For more than 25 years, courts presiding over Jones Act cases have followed the Robison test for seaman status, and a substantial body of law has emerged. It is now clear that, to meet the permanency or substantiality prong of the Robison test, a claimant must show he performed a significant part of his work aboard ship with some degree of regularity and continuity. Keener v. Transworld Drilling Co., 468 F.2d 729 (5th Cir.1972). The Fifth Circuit has further held that “[t]he issue of an injured worker’s status as a seaman should be addressed with reference to the nature and location of his occupation taken as a whole.” Longmire v. Sea Drilling Corp., 610 F.2d at 1347. The courts also have emphasized “[t]he relationship creating seaman status must be substantial in point of time and work, not merely sporadic.” See Bertrand v. International Mooring & Marine, Inc., supra, at 246; Dove v. Belcher Oil Co., 686 F.2d 329, 333 (5th Cir.1982).
Although the underlying facts in this case are not disputed, the inferences to be drawn from those facts are hotly disputed.
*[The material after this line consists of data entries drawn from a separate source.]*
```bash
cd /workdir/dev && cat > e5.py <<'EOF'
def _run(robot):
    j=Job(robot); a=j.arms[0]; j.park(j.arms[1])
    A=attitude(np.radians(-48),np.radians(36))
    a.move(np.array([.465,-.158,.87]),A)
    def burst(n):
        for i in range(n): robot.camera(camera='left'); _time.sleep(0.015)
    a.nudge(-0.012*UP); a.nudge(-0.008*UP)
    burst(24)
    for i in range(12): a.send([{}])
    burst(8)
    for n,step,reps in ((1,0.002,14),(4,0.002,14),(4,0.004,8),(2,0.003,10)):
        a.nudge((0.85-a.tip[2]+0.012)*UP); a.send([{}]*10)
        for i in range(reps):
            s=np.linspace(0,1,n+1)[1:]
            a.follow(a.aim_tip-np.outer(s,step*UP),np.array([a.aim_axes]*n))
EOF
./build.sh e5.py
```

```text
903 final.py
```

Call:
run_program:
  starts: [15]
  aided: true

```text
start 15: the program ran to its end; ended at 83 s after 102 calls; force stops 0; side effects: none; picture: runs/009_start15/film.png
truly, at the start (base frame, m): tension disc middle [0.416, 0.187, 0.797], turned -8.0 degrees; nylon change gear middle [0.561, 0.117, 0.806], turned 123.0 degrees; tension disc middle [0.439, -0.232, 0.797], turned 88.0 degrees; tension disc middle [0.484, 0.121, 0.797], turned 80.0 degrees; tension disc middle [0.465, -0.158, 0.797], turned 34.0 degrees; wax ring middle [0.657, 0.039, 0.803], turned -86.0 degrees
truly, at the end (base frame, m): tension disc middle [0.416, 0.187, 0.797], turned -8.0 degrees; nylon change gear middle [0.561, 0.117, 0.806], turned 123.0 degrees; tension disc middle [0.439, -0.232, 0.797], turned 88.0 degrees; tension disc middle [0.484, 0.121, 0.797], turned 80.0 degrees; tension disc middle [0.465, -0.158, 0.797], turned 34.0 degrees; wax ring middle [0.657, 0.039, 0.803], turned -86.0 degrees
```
Saylor Marine contends that Hines’ job description, when viewed in conjunction with his actual duties, reveals beyond a shadow of a doubt that plaintiff was nothing more than a land-based construction worker. Hines, on the other hand, argues that his work required far more contact with barges and the attendant perils of the sea than his job description indicates. Stressing the maritime nature of his employment, Hines further asserts he often performed traditional seaman’s duties, even while assigned to the carpentry crew. Plaintiff points out that he cleaned up the barges, tightened and hooked up ropes, maintained equipment located on the barges and sometimes assisted in moving the barges. Saylor Marine responds that such tasks were incidental to Hines’ primary duties and were too sporadic and fortuitous to vest plaintiff with seaman status.
In support of their respective positions, both parties cite numerous cases that are factually similar to the present one. Each side argues that its cases should control. Unfortunately, close scrutiny of this contradictory mass of case law only highlights the difficulty judges have encountered in deciding who qualifies as a Jones Act seaman. While the Court is of the opinion that Hines was more a laborer than a seaman, it is evident from the briefs and affidavits that conflicting inferences can be drawn about the nature of Hines’ work at Saylor Marine. The amount of time plaintiff spent working on the barges and the duties he performed there undoubtedly will have great bearing on the proper resolution of this question. Such factual matters, however, are better addressed at trial than at the pleadings stage of the proceedings.
CONCLUSION
In light of the conflicting inferences that can be drawn from the underlying facts here, this Court cannot rule as a matter of *37law that plaintiff was not a seaman at the time of his injury. Since even marginal Jones Act cases should be submitted to a jury, defendant’s motion for summary judgment is hereby DENIED.